Operating the ATLAS with Multiple Independent Timing Sources

Version 2

    Q:  Can I have multiple circuits with independent timing sources connected to my ATLAS?


    A: Yes, although how well this works depends on the accuracy of the clock sources. For a detailed discussion of this see our ATLAS Timing White Paper, found below.



    Can ATLAS operate with more than one clock source?

    The answer to this is YES, but if the clock sources are asynchronous, controlled data slips will occur. The subject of clocking is hardly ever straight forward and some understanding is necessary in order to address this question thoroughly.

    T1 Format

    T1 is a synchronous data format which does not have any spare bit times nor is it possible to insert any filler bits. This means that just like the water bucket if you are not taking data out exactly as fast as you are putting it in, eventually the data will either overflow or run empty. In the case of T1, we are "filling" ATLAS at 1.536(+/-) megabits per second per T1, and if the rate of the composite data "leaving" ATLAS (through V.35 ports or T1 ports) is not precisely equal (synchronous) to the composite incoming data rate, there will be a data slip. This is true for ATLAS or any system terminating multiple T1’s.
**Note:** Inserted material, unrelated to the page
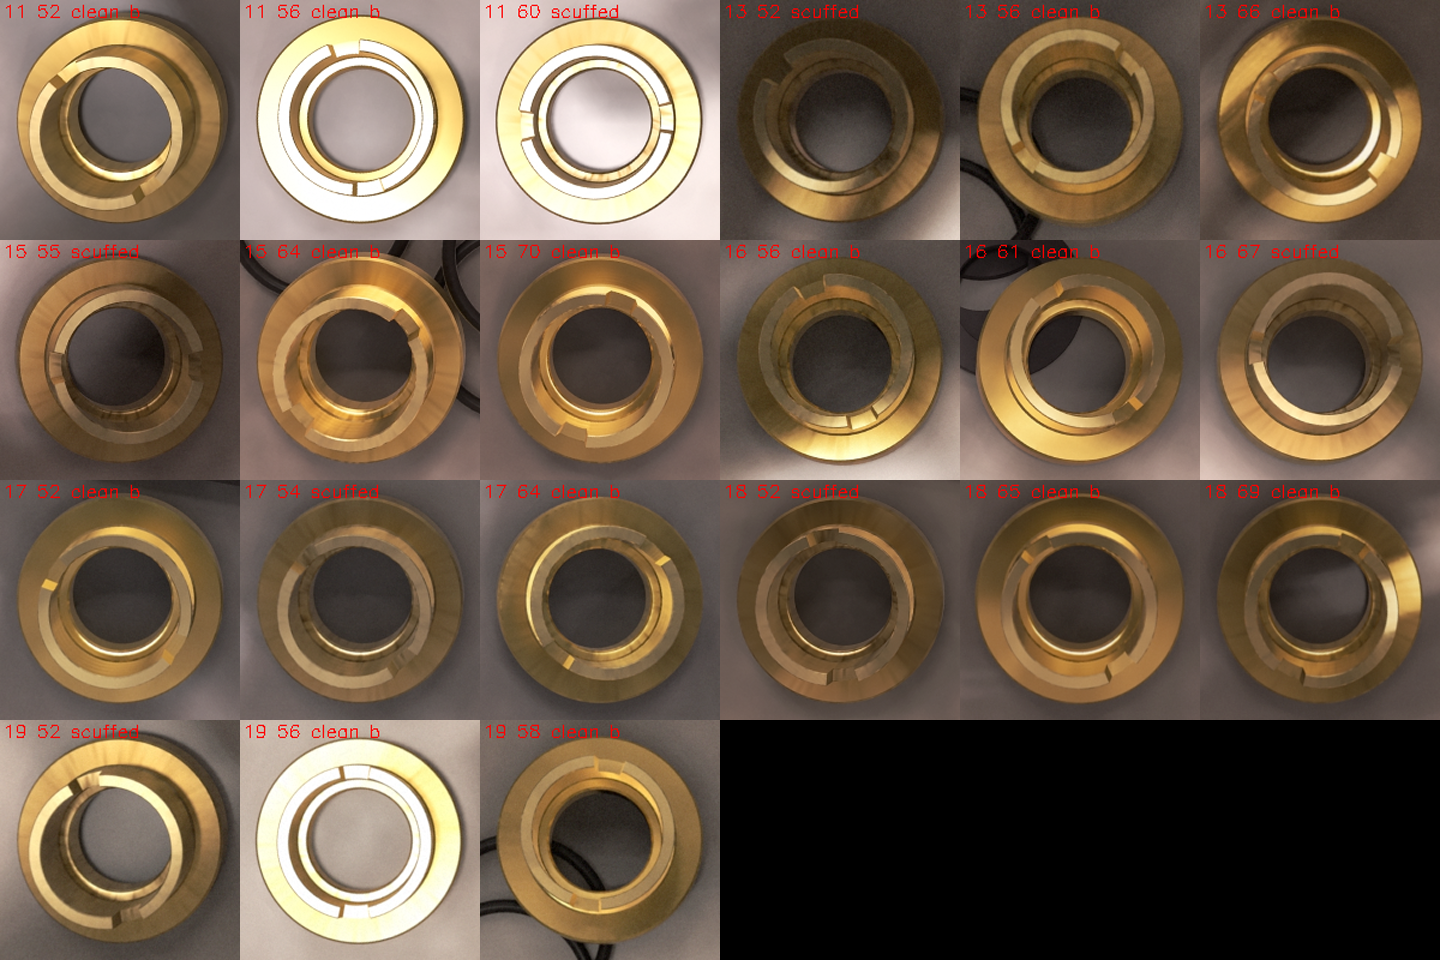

    In the majority of ATLAS applications, the network connections will be synchronous due to being referenced to the same timing hierarchy. If the sources are not from the same timing hierarchy and are not precisely synchronous, this would be called a plesiochronous network. (Plesiochronous is derived from Greek and means almost synchronous). In the past all of the major carriers derived their timing from AT&T and, as a result, were synchronous to each other. Today more are providing their own timing sources which are becoming more and more GPS timing sources. In all cases, in order to meet ANSI quality of service objectives, the major carrier’s timing sources are precise, typically +/- 1 x 10 -11 or better (+/- .000015 bits / second for a T1 or +/-1 bit every 18 hours).

    How does ATLAS handle this?

    ATLAS must derive its internal timing from only one source. In cases where more than one timing source is used (i.e. two plesiochronous carriers), frame slips will eventually occur on those links not being used as the timing source. With this in mind, ATLAS is designed with controlled slip buffers at each of the T1 interfaces. This allows ATLAS to operate in a controlled and predictable manner. With the slip buffers, when a slip occurs, a frame of data is dropped or duplicated without any loss of T1 frame synchronization.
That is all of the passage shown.